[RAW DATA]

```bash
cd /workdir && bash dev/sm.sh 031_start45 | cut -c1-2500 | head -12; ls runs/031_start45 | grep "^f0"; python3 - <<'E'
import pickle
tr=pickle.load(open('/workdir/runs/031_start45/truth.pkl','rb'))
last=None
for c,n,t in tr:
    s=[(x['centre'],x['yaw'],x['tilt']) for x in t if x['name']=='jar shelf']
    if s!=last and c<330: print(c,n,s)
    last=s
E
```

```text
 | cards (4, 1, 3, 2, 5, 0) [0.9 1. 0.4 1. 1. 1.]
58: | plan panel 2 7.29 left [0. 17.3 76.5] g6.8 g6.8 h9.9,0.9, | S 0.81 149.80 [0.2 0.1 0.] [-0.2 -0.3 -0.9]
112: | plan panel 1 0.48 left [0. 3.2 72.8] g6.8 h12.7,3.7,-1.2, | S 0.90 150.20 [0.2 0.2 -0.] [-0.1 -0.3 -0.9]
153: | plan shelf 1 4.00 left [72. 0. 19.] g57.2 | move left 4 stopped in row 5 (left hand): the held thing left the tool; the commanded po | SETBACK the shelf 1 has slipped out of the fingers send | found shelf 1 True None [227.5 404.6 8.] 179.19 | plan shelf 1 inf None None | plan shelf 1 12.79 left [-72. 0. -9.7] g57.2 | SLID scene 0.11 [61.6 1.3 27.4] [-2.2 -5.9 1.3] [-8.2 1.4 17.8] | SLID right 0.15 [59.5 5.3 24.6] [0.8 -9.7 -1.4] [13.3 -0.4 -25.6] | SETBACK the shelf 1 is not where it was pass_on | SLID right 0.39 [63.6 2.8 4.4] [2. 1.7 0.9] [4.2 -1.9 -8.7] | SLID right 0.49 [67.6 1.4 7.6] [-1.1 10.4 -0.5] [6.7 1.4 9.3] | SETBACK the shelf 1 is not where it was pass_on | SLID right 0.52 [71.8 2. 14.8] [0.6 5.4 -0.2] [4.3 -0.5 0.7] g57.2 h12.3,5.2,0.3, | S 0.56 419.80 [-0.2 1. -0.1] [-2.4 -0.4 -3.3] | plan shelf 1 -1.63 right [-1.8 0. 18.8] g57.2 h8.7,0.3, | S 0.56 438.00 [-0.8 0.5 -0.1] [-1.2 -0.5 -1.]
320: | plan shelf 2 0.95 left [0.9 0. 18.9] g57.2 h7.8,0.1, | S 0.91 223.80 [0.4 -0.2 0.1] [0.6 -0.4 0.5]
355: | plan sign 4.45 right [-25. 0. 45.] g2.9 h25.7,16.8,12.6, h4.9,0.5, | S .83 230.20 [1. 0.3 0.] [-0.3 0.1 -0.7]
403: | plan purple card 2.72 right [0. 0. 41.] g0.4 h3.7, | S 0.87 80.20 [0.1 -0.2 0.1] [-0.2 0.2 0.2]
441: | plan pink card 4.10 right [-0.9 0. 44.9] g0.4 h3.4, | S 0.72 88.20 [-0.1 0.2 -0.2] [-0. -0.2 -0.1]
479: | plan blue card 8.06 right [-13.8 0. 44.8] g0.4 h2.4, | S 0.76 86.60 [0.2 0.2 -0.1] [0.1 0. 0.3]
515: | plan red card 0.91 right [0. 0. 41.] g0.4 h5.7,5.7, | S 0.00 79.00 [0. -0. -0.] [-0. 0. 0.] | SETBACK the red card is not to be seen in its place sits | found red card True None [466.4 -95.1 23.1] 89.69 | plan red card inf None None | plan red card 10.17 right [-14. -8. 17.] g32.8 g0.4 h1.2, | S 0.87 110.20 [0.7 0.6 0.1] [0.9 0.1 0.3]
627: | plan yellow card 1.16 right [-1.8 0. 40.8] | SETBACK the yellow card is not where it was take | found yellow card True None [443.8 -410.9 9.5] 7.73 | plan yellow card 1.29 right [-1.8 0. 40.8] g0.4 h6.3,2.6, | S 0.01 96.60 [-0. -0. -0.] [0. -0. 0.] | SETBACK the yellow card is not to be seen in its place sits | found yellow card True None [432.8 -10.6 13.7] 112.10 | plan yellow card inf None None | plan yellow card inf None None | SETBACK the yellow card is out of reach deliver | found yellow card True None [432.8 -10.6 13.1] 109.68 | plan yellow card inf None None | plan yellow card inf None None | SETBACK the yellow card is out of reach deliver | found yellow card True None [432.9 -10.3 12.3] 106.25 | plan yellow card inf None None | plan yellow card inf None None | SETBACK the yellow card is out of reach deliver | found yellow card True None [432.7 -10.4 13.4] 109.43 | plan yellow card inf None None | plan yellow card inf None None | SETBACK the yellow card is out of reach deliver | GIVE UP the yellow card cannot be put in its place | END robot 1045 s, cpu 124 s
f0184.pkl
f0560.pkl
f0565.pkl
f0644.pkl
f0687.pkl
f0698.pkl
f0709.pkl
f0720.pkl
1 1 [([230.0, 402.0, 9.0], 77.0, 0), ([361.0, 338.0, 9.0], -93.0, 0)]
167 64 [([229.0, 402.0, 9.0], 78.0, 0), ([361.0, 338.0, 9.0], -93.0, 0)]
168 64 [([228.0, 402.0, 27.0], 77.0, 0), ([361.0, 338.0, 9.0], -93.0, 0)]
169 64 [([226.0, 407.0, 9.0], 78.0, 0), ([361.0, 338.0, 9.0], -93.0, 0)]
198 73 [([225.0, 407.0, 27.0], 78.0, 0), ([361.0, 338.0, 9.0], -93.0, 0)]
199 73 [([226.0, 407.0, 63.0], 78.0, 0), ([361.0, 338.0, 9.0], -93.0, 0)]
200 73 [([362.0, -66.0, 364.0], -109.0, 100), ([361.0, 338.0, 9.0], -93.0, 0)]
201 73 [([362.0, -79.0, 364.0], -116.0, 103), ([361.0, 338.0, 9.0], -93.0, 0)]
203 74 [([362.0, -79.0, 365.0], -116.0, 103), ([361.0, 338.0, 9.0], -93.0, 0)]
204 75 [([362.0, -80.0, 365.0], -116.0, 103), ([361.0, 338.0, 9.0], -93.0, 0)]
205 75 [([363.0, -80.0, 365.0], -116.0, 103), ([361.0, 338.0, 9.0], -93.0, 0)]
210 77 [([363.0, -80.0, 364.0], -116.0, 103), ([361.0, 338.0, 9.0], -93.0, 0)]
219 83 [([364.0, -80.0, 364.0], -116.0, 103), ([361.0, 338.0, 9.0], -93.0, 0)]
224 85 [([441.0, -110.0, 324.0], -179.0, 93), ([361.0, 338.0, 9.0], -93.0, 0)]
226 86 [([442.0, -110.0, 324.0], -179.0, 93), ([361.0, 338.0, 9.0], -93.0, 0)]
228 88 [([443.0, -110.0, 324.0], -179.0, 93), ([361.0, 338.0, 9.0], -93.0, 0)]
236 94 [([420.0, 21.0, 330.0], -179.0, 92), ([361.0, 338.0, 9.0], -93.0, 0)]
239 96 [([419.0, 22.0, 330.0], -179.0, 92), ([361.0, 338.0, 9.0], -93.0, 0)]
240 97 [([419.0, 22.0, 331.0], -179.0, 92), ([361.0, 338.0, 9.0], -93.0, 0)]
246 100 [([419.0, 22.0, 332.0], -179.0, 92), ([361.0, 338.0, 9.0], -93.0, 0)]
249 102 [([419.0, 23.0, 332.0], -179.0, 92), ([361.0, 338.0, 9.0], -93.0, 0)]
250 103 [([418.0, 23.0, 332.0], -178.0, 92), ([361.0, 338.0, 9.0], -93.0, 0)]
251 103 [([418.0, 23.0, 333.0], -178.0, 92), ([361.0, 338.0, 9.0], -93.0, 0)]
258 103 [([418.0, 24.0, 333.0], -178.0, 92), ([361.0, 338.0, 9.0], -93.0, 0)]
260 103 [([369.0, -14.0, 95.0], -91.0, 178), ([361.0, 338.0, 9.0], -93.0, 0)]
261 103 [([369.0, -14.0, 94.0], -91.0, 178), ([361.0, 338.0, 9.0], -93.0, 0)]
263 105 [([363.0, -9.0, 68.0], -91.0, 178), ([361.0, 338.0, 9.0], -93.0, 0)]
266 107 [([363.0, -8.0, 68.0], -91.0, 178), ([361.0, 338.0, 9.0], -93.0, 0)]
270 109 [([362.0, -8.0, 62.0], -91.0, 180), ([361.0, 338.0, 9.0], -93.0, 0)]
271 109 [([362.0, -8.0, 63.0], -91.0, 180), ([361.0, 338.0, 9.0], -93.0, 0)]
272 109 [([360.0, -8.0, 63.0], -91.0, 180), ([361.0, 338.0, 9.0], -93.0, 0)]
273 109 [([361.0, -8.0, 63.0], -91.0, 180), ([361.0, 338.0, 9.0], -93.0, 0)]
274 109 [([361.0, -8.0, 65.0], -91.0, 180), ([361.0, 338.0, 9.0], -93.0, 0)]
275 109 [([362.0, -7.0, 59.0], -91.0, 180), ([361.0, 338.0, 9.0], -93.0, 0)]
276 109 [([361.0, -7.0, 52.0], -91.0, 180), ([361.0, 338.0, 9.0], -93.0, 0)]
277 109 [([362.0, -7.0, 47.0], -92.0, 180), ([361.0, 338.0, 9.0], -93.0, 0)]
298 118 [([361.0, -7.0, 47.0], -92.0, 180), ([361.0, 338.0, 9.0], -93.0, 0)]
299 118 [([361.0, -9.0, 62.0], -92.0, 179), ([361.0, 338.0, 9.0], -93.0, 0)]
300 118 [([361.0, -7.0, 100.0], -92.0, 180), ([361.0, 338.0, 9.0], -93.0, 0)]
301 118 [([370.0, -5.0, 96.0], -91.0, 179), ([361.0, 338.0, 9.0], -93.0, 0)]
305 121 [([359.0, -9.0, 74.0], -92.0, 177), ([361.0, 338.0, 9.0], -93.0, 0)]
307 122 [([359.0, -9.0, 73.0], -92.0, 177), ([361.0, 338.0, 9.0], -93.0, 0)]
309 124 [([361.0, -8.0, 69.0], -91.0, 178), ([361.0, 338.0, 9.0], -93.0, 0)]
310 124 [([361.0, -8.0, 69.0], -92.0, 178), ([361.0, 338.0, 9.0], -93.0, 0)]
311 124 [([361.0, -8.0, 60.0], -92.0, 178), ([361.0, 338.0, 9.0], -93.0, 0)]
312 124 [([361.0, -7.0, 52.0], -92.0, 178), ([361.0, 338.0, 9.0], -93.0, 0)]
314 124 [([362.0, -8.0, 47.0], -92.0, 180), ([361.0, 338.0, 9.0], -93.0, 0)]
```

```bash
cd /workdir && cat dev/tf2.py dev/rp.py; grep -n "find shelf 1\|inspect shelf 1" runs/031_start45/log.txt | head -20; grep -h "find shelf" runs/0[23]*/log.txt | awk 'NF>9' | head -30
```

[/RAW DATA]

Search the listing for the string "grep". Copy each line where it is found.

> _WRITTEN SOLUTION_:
cd /workdir && bash dev/sm.sh 031_start45 | cut -c1-2500 | head -12; ls runs/031_start45 | grep "^f0"; python3 - <<'E'
cd /workdir && cat dev/tf2.py dev/rp.py; grep -n "find shelf 1\|inspect shelf 1" runs/031_start45/log.txt | head -20; grep -h "find shelf" runs/0[23]*/log.txt | awk 'NF>9' | head -30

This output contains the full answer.